Hippolyte, vingt-neuf ans, est photographe dans le secteur industriel et commercial. Il vient au CPCT car, dit-il, il lui arrive d’être violent avec « sa copine ». Cherchant à comprendre ce qui le submerge dans ces moments là et influencé par sa copine, il attribue tout d’abord ces « problèmes de violence » à son père. Celui-ci, dit-il, a été « très tactile ». Il pense que c’est la raison pour laquelle il ne supporte pas qu’on le touche. Trouver un espace à l’abri de l’Autre qui se fait trop pressant serait ce qui le pousse à faire de la montagne, « pour respirer ». La consultation précédant le traitement avait permis l’épinglage de deux signifiants : le consultant lui avait demandé si son père était « ambigu » et Hippolyte avait répondu « non, trop proche ». Ce capitonnage avait arrêté la fuite du sens et orienté son rapport à l’Autre. Dans la suite des séances il laisse de côté ce qui concerne son père, pour s’engager dans un questionnement sur lui même et sur son rapport à sa compagne.
La raison des « problèmes de violence » apparaît assez vite comme une dépendance à ce qu’il entend comme une injonction venant de l’Autre et à une difficulté à dire ses sentiments. Le traitement fait apparaître que cela se produit quand il est dans l’incapacité de parler et que sa «copine veut » qu’il le fasse.
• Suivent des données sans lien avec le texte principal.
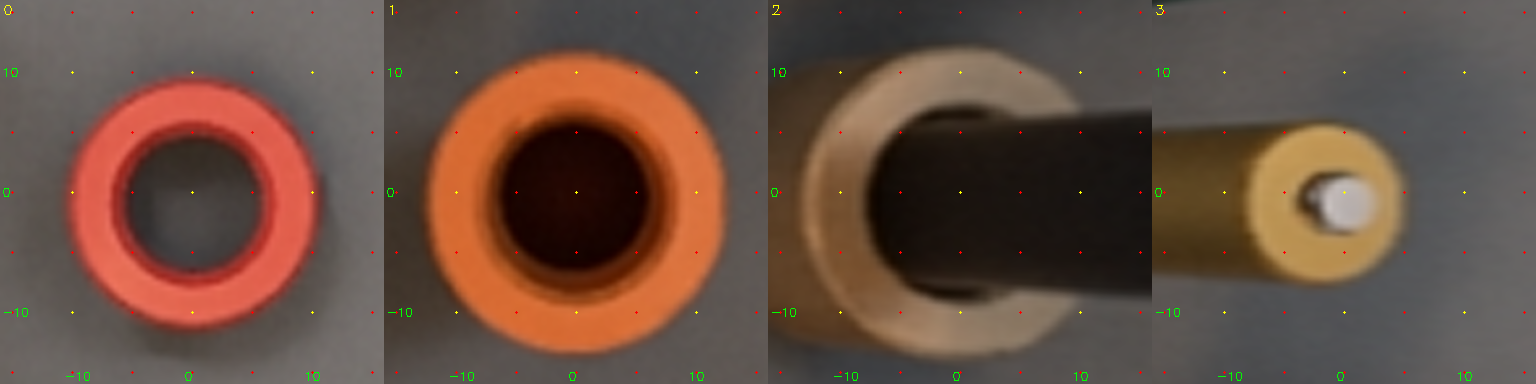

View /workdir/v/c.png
Sommé de dire ce qu’il ressent, alors qu’il est dans l’impossibilité de le faire, il cogne car, comme il le dit : « d’un coup je passe de l’autre côté, perdu, dans le noir, égaré ». Au fil des entretiens il comprend ce qui se passe et décide de prendre les choses « autrement, en finesse ». Il parvient à dire à son amie qu’il ne peut pas lui répondre dans l’instant mais qu’il pourra le faire plus tard, « après sa séance ».
L’absence de fantasme pour traiter le féminin apparaît lorsqu’il raconte une scène qui l’a laissé perplexe : sa compagne le sollicite pour qu’il lui applique de la crème sur le corps. Il s’exécute, mais le fait du bout des doigts et la jeune femme proteste. Il applique alors la crème « brutalement », ce qui la fait pleurer. Me racontant cette scène, il dit : « Elle me fait une scène pour une moitié de main ! ».
Avec l’usage de l’appareil photographique, un circuit pulsionnel hors corps s’est mis en place. Il cadre ce qu’il voit et cela fait suppléance à l’appareillage du fantasme. Il peut ainsi avoir un certain regard sur les choses. Avec les retouches à l’écran il crée des nuances.
Il trouve ainsi, au cours de nos entretiens, une manière de traiter le réel avec des questions qui touchent au symbolique, ce qui se manifeste dans la relation avec sa compagne. Ils décident de faire ensemble des photographies de mariage. Il apporte la technique et elle sa sensibilité. Cette œuvre commune lui permet d’envisager leur relation sur un autre mode que dans un rapport duel. Le fait de faire quelque chose ensemble et d’y trouver une supplémentarité apaise leur relation.
La suppléance avec l’appareil de photo, construite dans un parcours antérieur au CPCT, l’avait beaucoup aidé. Elle lui avait permis de faire des études et d’avoir un métier, mais elle n’a pas suffi lors de la rencontre de l’Autre sexe et il est venu chercher au CPCT une solution pour traiter cette jouissance. L’efficace du traitement se trouve là pour lui : le psychanalyste est un partenaire dont la présence, soutenant son énonciation, lui permet de sortir du « noir », ces endroits où il n’y a pas de mots. Il m’a dit un jour que les séances c’était : « comme de faire des mots croisés », une façon de chercher des réponses à la perplexité qui l’envahit face aux demandes de sa compagne et de trouver des signifiants pour tenir l’Autre à distance.